In the third part, the practical application of this knowledge to processed foods is shown using milk and vegetable protein as examples. Figures for the reduction in available lysine (blocked lysine) in different milk products processed according to conventional procedures are given and discussed. More subtile effects of milk processing on milk digestibility and stomach emptying are mentioned. The effects on protein nutritional value of extrusion-cooking of legume seeds and cereal flours are, then, presented. Whereas sulphur amino acid bioavailability and protein digestibility in legumes are improved by appropriate extrusion-cooking, extensive lysine loss and nutritional damage can take place when cereal flours are extruded under severe conditions.
It is concluded that, nowadays, extensive knowledge of the reaction mechanisms, appropriate analytical methods and flexible processing operations are available to prevent to a large extent protein nutritional losses.

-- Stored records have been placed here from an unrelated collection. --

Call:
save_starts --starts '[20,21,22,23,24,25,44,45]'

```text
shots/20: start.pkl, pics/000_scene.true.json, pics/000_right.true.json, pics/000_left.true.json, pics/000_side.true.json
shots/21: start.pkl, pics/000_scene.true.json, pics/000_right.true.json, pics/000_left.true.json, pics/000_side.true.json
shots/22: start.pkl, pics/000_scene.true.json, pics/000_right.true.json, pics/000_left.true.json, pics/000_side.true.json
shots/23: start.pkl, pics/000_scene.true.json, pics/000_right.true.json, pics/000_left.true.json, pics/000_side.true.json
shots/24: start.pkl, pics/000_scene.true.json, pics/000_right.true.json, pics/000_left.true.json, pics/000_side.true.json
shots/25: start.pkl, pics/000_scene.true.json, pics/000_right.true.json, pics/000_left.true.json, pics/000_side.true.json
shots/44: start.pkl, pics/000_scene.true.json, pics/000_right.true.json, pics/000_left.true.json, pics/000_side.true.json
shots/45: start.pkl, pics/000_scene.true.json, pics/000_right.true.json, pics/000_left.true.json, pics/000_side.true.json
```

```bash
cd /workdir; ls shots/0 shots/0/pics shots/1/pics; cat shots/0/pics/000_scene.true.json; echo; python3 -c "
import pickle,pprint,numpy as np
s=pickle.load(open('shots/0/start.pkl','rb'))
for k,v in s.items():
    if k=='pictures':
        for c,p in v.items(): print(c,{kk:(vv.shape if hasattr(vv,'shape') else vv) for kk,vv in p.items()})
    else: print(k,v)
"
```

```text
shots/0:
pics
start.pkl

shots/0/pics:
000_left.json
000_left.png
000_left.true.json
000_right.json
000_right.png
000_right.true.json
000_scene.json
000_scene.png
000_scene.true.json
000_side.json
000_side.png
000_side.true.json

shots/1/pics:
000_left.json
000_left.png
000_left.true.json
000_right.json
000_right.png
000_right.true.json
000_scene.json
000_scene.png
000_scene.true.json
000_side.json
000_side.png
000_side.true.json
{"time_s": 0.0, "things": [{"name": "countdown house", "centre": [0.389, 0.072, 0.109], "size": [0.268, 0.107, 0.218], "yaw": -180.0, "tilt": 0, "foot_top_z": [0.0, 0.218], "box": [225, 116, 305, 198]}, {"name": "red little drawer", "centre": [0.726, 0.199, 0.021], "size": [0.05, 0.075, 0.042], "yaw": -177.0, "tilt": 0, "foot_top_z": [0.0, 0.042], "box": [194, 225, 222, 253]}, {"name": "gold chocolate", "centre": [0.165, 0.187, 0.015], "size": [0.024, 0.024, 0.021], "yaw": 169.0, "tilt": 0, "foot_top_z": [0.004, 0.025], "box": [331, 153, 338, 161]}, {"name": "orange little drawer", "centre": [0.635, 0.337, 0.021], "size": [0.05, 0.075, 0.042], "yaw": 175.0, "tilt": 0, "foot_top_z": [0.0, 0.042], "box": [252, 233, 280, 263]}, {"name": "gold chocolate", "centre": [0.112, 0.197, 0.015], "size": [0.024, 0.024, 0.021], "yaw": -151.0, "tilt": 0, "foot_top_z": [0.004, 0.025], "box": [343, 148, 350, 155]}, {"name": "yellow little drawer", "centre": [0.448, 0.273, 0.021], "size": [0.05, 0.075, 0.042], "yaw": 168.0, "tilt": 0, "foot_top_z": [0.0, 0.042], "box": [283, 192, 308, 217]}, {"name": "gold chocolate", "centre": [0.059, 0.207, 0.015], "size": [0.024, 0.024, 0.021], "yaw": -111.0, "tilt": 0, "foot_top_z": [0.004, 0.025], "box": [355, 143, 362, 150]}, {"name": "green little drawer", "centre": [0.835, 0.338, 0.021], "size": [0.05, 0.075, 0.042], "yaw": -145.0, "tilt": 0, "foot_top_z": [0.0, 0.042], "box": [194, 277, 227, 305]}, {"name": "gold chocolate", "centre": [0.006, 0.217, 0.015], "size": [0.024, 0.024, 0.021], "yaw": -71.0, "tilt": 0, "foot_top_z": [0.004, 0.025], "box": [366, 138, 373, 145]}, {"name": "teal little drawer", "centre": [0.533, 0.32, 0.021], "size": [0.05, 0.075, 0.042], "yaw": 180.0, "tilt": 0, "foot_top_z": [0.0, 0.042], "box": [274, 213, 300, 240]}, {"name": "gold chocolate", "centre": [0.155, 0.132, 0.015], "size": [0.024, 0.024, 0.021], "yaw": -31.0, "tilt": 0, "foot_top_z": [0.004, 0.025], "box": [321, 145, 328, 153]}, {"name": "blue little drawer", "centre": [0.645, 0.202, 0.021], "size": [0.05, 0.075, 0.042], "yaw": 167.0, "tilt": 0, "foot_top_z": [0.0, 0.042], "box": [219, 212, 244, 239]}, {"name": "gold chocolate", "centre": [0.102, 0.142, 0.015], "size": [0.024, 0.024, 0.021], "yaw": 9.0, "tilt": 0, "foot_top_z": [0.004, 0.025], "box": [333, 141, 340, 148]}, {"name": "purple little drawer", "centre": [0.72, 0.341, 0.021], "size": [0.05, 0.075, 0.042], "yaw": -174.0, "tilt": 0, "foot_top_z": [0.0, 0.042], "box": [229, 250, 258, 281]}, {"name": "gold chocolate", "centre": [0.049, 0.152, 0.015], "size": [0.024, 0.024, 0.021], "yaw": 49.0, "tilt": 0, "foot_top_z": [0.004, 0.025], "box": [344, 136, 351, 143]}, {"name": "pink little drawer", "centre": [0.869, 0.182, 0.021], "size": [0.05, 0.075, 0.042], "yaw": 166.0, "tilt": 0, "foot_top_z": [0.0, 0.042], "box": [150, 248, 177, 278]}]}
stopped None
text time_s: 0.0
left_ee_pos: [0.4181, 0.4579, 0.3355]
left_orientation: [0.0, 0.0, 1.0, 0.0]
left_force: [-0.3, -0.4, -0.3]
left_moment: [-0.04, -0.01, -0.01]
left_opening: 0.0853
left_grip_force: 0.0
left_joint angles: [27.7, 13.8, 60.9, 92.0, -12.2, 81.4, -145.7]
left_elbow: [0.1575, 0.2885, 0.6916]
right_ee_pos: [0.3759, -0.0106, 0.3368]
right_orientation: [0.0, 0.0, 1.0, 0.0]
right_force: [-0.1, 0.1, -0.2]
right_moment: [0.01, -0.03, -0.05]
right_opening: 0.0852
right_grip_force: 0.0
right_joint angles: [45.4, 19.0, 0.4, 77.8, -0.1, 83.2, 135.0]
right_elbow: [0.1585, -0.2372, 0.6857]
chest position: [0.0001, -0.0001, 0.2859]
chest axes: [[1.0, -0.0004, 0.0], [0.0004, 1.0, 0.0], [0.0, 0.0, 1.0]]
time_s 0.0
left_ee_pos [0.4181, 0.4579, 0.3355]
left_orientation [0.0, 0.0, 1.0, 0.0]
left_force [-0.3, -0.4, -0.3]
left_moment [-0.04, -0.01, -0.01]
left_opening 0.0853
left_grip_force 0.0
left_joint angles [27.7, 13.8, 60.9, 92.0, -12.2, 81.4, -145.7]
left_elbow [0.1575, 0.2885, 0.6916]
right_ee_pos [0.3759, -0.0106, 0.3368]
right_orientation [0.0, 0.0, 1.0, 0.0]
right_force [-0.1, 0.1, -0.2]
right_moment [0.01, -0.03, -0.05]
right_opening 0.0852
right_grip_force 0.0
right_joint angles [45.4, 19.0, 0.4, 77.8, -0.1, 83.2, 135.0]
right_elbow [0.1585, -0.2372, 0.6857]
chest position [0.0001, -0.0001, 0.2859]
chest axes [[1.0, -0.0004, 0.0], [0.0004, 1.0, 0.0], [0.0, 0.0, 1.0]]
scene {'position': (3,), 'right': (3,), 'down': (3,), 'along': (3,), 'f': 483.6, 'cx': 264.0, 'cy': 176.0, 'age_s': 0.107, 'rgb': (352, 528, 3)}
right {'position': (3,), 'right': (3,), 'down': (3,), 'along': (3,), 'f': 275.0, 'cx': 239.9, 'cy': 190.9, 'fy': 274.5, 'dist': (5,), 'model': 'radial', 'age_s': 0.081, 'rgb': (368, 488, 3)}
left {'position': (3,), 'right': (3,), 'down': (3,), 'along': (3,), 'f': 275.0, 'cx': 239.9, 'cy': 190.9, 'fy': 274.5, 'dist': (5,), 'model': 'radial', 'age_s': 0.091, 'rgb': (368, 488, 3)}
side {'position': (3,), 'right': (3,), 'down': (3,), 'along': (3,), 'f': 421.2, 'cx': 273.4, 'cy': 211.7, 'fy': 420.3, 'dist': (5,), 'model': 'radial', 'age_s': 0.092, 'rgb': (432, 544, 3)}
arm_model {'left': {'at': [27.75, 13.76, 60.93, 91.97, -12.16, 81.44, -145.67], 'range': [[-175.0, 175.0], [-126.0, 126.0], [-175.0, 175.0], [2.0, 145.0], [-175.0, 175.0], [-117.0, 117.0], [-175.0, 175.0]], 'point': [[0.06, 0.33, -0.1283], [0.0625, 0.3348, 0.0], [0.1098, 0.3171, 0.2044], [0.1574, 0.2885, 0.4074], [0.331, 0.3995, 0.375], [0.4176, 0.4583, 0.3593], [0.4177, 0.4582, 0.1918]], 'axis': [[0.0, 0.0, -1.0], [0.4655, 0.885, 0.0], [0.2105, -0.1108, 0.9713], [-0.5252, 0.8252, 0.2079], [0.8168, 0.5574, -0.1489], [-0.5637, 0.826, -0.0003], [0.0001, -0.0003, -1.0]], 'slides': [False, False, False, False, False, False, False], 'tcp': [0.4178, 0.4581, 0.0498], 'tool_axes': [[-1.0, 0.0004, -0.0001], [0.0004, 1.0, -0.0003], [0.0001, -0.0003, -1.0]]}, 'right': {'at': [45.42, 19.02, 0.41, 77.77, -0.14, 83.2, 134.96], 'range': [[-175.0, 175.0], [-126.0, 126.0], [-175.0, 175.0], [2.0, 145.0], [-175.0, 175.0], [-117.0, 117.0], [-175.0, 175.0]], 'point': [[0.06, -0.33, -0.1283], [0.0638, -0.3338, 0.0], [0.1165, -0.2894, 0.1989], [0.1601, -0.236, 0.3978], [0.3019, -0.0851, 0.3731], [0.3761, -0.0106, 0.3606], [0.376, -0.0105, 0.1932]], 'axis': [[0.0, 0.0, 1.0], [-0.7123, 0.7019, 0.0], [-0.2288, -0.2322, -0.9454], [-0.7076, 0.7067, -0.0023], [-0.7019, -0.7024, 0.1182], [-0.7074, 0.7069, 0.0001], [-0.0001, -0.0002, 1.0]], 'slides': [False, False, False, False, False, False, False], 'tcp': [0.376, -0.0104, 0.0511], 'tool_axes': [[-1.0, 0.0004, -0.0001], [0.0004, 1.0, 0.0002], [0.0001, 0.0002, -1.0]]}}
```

Aspartyl- and Glutamyl-Lysine Crosslinks Formation and Their Nutritional Availability

Transglutaminase-catalyzed incorporation of L-lysine into wheat gliadin rendered the lysine-fortified protein poorly digestible in the in vitro tests. In rat feeding tests, however, the luminal leavings and excreta collected after administration of the [₁₄C]lysine-fortified gliadin contained less than one-tenth of the radioactivity originally administered to rats. The enzymes, γ-glutamylamine cyclotransferase and 5-oxoprolinase, known to occur in animal kidney are at least in part responsible for the observed high availability of isopeptide bound lysine. A novel enzyme which is capable of directly hydrolyzing the cross-linked isopeptide into component amino acids and peptides, “N^ε-(γ-glutamyl)lysine hydrolase” was found in the isolated microorganisms which can use the synthesized N^ε-(γ-glutamyl)lysine as their only source of carbon and nitrogen. The enzyme(s) appear to be effectively used for improving digestibility and availability of protein matrixes formed in normal metabolism and by heat and/or shear treatment commonly used in food processing.